The UConn Technology Incubation Program has already generated:
- 239 ongoing research projects with promise for future innovation
- 129 technologies available for license
- 35 startup companies in the UConn Technology Incubation Program
- About 60 new inventions annually
- About $1 million annually in licensing revenue
- More than 500 U.S. patents based on UConn technologies
To help support these ventures and established industry leaders, the University is building the Innovation Partnership Building at the UConn Tech Park in Storrs, which will provide physical space and state-of-the-art equipment to encourage collaboration between the University and industry. At the same time, UConn is constructing a five-story engineering and science building in Storrs that will house labs for its growing research programs in genomics, biomedical, chemical engineering, and cyber systems.

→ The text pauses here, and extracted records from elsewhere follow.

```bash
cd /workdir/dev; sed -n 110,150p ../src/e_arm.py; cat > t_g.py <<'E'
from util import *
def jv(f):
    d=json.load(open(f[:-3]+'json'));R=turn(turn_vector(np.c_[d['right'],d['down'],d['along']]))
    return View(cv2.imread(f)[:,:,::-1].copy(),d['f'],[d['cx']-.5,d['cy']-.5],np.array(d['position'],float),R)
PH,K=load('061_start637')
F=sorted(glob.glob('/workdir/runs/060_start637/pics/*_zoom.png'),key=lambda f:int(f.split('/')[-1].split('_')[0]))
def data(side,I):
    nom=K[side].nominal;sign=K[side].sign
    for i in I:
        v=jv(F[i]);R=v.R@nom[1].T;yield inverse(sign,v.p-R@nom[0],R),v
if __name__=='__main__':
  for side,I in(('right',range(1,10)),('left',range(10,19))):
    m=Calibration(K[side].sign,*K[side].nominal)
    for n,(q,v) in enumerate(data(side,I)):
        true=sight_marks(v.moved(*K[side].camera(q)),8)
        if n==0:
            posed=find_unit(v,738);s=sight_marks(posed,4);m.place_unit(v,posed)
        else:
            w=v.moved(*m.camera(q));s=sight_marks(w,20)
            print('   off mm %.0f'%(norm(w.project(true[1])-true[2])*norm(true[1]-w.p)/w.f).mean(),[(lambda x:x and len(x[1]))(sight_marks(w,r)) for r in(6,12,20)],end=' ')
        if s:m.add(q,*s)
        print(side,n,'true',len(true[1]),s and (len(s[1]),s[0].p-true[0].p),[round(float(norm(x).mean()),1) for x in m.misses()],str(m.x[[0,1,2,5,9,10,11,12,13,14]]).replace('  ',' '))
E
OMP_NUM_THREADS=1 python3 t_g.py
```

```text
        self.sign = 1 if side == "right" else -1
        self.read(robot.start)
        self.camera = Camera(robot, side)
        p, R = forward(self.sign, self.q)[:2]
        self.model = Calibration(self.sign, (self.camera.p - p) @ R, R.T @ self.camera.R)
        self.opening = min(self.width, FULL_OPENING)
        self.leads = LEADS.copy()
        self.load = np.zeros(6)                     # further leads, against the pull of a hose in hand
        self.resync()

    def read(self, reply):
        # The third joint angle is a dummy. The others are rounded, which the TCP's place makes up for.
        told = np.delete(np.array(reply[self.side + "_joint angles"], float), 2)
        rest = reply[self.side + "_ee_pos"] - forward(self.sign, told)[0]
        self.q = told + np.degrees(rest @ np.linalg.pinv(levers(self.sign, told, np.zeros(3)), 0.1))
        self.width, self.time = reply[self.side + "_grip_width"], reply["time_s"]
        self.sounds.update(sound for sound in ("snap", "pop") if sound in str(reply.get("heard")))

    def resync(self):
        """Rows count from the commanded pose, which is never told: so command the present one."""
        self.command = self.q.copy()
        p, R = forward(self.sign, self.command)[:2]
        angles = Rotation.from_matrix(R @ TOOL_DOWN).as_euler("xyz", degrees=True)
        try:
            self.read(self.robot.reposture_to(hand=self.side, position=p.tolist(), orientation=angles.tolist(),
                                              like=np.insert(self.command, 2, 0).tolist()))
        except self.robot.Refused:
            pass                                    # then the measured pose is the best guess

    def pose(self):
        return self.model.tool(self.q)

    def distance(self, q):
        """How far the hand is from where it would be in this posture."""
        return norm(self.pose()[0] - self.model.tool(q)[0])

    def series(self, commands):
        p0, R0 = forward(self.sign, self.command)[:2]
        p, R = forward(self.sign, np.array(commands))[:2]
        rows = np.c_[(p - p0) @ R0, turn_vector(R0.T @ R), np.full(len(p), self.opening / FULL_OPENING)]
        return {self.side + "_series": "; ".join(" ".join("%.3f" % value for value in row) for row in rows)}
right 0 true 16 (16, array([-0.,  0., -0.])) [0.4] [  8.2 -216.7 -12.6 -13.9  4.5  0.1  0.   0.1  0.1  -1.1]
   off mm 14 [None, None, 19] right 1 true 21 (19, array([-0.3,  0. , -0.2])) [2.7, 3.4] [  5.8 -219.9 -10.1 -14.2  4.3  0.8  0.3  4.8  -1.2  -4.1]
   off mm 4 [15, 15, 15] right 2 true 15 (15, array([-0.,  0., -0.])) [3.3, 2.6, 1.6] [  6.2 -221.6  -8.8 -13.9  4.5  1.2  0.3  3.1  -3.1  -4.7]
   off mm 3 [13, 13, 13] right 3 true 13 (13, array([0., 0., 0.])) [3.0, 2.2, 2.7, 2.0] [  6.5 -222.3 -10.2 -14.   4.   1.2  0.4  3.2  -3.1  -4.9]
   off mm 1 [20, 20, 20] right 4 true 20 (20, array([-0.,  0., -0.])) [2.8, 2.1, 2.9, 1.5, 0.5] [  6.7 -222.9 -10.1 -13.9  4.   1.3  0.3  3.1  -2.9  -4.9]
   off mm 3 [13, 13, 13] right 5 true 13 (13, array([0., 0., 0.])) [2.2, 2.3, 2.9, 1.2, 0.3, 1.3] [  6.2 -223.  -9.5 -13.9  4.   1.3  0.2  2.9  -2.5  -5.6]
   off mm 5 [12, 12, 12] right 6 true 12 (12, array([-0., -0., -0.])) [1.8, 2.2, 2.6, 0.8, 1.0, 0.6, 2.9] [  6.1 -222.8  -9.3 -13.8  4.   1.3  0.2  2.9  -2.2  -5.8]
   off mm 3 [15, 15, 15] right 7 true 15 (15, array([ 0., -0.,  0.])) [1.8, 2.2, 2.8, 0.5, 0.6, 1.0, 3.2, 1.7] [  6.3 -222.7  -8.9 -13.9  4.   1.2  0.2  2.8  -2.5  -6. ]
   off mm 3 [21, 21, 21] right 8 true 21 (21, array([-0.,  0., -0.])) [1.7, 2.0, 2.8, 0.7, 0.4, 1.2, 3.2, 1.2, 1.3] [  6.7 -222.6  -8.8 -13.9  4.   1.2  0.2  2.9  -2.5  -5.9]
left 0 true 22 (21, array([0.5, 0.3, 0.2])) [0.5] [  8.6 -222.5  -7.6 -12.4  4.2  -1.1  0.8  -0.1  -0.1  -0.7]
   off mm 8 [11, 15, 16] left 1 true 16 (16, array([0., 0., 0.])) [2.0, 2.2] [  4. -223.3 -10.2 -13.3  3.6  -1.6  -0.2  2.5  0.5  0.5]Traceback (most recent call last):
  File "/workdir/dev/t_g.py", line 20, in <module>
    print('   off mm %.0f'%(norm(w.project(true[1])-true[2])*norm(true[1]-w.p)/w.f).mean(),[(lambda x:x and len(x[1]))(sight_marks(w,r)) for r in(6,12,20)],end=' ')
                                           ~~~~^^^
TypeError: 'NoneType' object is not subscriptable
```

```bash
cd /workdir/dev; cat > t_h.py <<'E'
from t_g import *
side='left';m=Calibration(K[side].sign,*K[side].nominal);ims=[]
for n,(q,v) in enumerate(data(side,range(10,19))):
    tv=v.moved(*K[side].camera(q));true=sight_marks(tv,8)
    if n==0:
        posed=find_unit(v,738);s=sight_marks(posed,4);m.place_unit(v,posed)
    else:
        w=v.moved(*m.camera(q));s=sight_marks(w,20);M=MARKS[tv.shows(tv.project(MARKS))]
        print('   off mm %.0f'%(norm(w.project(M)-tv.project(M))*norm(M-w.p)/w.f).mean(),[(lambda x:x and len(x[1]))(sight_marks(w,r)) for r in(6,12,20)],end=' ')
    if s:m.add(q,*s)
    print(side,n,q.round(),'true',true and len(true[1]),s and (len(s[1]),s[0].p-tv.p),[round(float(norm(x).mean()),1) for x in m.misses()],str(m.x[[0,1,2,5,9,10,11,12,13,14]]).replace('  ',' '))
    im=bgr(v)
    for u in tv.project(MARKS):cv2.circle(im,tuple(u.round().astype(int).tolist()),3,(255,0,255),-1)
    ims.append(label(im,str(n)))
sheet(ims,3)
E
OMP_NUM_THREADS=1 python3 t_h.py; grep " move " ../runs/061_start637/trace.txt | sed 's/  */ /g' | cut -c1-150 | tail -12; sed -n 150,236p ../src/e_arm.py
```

These innovations also extend to UConn Health in Farmington, Conn. Five years after state lawmakers made a massive investment to grow bioscience sectors in Connecticut, the UConn Health campus has become a thriving hub for bioscience R&D activities. The Bioscience CT initiative has included major renovations to research and hospital facilities and the relocation of The Jackson Laboratory for Genomic Medicine to the UConn Health campus.
Along with these initiatives, the University completed a $19 million, 20,000-square-foot addition at UConn’s Technology Incubation Program (TIP) facility in Farmington in 2016. TIP was established in 2003 to accelerate the growth and success of technology-based startups. The program has helped more than 85 companies since then, and has created more than 100 full- and part-time jobs in the last year alone.